- Born: 23 July 1983 (age 41) Stockport, England, UK
- Height: 6 ft 2 in (188 cm)
- Weight: 189 lb (86 kg; 13 st 7 lb)
- Position: Defence
- Shot: Right
- EPL team Former teams: Manchester Phoenix Sheffield Steelers
- National team: Great Britain
- Playing career: 2002–2016

= Mark Thomas (ice hockey) =

Mark Thomas (born 23 July 1983) is an English professional retired ice hockey defenceman who played for the Sheffield Steelers.

==Career==
Thomas began his professional career in 2002, playing for the Haringey Racers in the ENIL. Thomas took up ice hockey much later than most players but was able to thrive due to his natural talent and physical abilities. Thomas began playing junior ice hockey after watching his local team, the now defunct Manchester Storm, then playing in the ISL.

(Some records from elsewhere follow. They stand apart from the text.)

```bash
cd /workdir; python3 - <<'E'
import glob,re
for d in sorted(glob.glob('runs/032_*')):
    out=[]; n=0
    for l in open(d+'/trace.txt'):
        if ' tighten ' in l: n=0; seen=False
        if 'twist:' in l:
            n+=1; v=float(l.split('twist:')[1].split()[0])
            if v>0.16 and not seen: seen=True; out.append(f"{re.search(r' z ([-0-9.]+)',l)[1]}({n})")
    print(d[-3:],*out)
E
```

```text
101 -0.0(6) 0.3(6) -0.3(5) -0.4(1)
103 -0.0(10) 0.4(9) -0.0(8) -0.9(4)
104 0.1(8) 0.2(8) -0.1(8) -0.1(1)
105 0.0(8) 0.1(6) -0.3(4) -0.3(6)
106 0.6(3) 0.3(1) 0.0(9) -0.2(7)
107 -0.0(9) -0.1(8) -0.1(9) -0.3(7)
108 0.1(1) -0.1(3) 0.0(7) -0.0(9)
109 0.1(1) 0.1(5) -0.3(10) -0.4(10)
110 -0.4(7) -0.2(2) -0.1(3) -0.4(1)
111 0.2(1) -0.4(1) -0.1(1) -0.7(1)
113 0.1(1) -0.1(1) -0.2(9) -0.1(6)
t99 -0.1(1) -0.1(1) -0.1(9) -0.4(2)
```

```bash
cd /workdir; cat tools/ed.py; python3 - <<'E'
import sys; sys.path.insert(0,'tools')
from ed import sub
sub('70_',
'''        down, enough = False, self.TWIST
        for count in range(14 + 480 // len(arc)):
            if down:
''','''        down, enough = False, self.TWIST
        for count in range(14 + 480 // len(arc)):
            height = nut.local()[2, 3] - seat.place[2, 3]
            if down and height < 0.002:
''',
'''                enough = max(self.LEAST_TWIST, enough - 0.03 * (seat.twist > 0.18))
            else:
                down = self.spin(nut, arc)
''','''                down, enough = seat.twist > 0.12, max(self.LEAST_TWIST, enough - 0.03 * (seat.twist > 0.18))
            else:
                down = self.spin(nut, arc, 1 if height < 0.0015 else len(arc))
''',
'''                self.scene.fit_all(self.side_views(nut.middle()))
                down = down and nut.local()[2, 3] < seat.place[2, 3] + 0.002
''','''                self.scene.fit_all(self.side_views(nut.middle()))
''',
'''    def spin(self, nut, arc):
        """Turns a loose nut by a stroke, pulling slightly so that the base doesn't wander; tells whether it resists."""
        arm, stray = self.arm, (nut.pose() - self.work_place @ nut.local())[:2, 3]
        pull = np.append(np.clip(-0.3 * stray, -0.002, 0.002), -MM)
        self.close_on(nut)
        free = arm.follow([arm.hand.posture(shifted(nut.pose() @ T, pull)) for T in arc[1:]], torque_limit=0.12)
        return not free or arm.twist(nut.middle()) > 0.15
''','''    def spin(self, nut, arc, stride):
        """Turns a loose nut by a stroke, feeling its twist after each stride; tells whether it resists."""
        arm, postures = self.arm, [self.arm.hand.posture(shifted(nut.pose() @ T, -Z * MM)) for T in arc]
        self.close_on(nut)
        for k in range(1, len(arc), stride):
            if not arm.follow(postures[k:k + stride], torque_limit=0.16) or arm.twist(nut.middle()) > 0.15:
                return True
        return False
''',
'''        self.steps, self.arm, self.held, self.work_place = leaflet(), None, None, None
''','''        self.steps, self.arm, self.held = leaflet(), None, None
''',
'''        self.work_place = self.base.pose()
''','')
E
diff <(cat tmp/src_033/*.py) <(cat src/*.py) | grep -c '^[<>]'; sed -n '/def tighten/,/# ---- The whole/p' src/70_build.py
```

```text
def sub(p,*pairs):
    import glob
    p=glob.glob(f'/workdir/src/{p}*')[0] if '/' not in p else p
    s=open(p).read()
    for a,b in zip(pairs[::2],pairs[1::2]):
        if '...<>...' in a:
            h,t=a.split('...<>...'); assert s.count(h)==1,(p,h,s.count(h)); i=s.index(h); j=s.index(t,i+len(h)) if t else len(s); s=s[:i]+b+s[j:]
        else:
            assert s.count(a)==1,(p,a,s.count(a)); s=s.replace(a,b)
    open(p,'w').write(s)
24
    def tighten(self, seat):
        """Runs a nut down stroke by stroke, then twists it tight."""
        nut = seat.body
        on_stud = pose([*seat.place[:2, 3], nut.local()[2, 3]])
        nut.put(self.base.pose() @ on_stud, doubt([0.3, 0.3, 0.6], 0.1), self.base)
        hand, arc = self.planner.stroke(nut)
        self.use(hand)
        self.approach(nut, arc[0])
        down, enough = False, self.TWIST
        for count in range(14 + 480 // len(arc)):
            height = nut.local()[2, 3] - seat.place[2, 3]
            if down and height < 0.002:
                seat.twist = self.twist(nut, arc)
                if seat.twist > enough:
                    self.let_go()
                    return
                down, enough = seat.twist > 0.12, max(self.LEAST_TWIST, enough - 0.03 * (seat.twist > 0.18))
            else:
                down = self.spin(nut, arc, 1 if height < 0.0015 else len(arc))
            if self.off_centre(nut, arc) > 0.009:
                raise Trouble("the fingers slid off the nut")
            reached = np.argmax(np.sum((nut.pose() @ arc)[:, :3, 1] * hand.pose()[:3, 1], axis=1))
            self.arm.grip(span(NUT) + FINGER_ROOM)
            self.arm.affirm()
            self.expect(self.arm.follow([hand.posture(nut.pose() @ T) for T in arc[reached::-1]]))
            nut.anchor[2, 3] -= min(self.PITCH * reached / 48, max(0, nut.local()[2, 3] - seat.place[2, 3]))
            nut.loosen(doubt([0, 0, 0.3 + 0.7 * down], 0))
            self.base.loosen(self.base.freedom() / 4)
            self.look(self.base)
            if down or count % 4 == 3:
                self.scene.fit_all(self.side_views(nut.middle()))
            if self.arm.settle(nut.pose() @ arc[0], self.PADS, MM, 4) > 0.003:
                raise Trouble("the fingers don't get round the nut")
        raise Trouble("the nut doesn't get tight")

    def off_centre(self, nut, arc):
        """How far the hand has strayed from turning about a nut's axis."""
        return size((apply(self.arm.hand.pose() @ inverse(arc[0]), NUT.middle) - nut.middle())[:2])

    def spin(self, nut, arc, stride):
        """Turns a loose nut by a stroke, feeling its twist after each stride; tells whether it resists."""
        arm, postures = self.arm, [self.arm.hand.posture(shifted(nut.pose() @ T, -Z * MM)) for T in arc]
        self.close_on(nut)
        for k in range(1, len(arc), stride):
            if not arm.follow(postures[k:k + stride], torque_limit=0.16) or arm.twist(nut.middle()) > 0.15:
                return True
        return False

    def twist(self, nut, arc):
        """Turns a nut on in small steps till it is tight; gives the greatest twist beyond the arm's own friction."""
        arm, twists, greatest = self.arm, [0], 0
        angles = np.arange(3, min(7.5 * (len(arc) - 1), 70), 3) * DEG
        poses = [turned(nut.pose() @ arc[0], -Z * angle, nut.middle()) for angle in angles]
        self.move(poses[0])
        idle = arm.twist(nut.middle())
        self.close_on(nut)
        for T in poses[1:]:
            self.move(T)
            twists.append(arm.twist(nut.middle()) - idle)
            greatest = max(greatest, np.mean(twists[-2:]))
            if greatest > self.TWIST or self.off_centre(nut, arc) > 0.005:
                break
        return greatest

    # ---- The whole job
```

During his first season, Thomas played in 22 games and totaled 63 penalty minutes, as well as helping out the offence with seven points. For the start of the 2003–04 season, Thomas was a Telford Wildfoxes player but played just once before being traded by the Manchester Phoenix head coach, Rick Brebant, to play for the Phoenix in their debut season.

Thomas played in 52 EIHL regular season games and featured six times in the play-offs. The Phoenix organisation was suspended in 2004 due to off-ice problems. In the summer of 2004, Thomas signed with the London Racers, where he stayed for a season and a half. The Racers franchise folded mid-way through the 2005–06 season.

This mid-season move brought Thomas to sign for the Sheffield Steelers, arch-rivals of the Phoenix, whom Thomas had played for just two years earlier. Thomas established himself as a key part of the Steelers' defence and was a rare British star player surrounded by imports. It was that consistency that saw "Tomo" remain a fan favourite with the Steelers organisation for 10 seasons, and in 2015, he was rewarded with a testimonial season.

Various events were held in his testimonial year, including a testimonial match which saw many former Steelers, including Scott Basiuk and Steve Munn, return to Sheffield.

On 6 May 2015, it was announced that Thomas was returning to his hometown team, the EPL's Manchester Phoenix, whom he had previously played for in their inaugural season in 2003–04.